Do You Practice Lean Processes? How About Lean Accounting and Finance? – Part 2

By Alan Hart

lean accounting

In the first installment of this article, I wrote:

If every iteration of the budget requires many hours or even days of work to recompile the budget and its derived forecasted reports and financial statements, you are not practicing Lean Budgeting!

Here’s why:

If your budget model is overly complex and you’re using spreadsheets or even purpose designed software with spreadsheet-like modeling, every little change requires hours or days of programming, troubleshooting errors (those detected) is a major and frustrating, possibly futile undertaking and each time you need to produce a slightly different version of the budget or do a quick what-if analysis it takes hours or days to deliver – you need to implement a Lean Budget. I’m willing to speculate that many organizations without proper planning and budgeting tools simply don’t perform the required number of iterations or what-if analyses for the reasons above.

Another characteristic of a “Non-Lean” budget process is the limited or lack of proper collaboration among budget preparation participants across the enterprise. This is where consolidation of disparate sets of budget data (worksheets) becomes cumbersome, time consuming and often error prone. This in turn discourages performing adequate iterations of the budgets and testing various scenarios using what-if analysis.

These companies must realize they need to transform this process or they will lose their competitive advantage and experience shrinking market share and deteriorating financial health. Sadly, some of them will ultimately fail.

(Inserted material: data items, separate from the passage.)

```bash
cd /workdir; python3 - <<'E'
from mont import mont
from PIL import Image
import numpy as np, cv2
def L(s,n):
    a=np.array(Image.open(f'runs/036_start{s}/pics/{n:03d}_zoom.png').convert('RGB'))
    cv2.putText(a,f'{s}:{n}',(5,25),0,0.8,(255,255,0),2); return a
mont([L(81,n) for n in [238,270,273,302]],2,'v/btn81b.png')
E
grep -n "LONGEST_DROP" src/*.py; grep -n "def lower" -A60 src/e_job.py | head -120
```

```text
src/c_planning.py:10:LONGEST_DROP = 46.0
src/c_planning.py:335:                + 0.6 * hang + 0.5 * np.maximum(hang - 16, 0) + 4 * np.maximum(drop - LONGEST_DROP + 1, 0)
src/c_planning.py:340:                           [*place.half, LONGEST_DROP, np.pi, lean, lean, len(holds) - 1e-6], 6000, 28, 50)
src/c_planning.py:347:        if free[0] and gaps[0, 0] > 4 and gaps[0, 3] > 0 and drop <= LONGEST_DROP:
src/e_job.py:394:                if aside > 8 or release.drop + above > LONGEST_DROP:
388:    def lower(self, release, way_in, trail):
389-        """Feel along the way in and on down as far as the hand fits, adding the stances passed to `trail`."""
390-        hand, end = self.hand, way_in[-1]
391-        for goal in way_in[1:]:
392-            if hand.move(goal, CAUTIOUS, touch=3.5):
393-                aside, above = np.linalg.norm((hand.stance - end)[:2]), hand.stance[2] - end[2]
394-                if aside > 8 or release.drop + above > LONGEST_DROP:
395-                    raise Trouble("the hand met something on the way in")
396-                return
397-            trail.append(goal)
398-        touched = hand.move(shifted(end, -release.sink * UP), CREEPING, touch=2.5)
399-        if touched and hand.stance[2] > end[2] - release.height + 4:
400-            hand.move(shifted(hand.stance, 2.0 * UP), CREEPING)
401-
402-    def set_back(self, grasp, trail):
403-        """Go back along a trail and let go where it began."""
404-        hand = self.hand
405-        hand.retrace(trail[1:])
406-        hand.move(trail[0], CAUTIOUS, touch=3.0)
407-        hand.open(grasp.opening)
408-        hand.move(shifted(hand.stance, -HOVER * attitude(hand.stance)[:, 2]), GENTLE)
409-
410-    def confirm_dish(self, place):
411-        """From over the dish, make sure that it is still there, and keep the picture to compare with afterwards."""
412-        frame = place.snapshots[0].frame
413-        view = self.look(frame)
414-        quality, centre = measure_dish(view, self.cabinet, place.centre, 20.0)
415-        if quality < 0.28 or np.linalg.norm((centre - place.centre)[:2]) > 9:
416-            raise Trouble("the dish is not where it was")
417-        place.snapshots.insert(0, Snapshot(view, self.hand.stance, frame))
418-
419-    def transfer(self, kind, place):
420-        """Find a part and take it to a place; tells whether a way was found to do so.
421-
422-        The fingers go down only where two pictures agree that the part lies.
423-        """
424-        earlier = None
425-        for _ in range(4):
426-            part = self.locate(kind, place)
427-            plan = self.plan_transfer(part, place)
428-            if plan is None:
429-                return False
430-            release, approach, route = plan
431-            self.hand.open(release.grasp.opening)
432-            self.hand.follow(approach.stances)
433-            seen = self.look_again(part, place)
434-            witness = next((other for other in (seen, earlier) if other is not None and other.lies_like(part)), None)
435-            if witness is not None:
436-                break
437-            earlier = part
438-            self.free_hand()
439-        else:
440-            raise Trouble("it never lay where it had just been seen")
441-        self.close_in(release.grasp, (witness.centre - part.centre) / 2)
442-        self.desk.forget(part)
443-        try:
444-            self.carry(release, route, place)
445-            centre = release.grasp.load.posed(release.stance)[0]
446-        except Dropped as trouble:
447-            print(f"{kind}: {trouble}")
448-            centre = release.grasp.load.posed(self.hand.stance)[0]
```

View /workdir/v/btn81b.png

Going Lean means that all waste must be identified and eliminated. This typically starts in manufacturing and other operational areas of the company but must extend to all functions of the enterprise, including marketing, sales, finance and accounting. We saw that Lean also very much applies to non-manufacturers and even companies that do not buy, store and sell inventory.

How can waste be eliminated?

To practice Lean Planning, Budgeting and Analytics, you should implement a process supported by a software solution designed for such lean and streamlined operations.

I’ve been fortunate to work with Budget Maestro from Centage Corporation. To me, this is the ultimate Lean Planning, Budgeting, Re-forecasting and Analysis system, especially appealing for SMBs (Small and Medium Size Businesses).

I particularly like that Budget Maestro is delivered (either on premises or in the Cloud) as a turn-key, self-serve solution. This means that all business logic and accounting rules are already built into the solution and there is absolutely no programming needed when implementing the system or when making changes to the budget model. With Budget Maestro there are:

  • No formulas
  • No links
  • No macros
  • No other custom programming
  • No expensive external consulting work

Not only can you implement this system in days or weeks instead of the usual months or years, you can maintain the system in house, and as stated above, with no or minimal help from outside consultants, while delivering the exact, up-to-date data that management needs, regularly, consistently and quickly. This means that data can be immediately evaluated and decisions made in response to current financial events or anticipated results as communicated by future-period forecasted financial statements and other reports.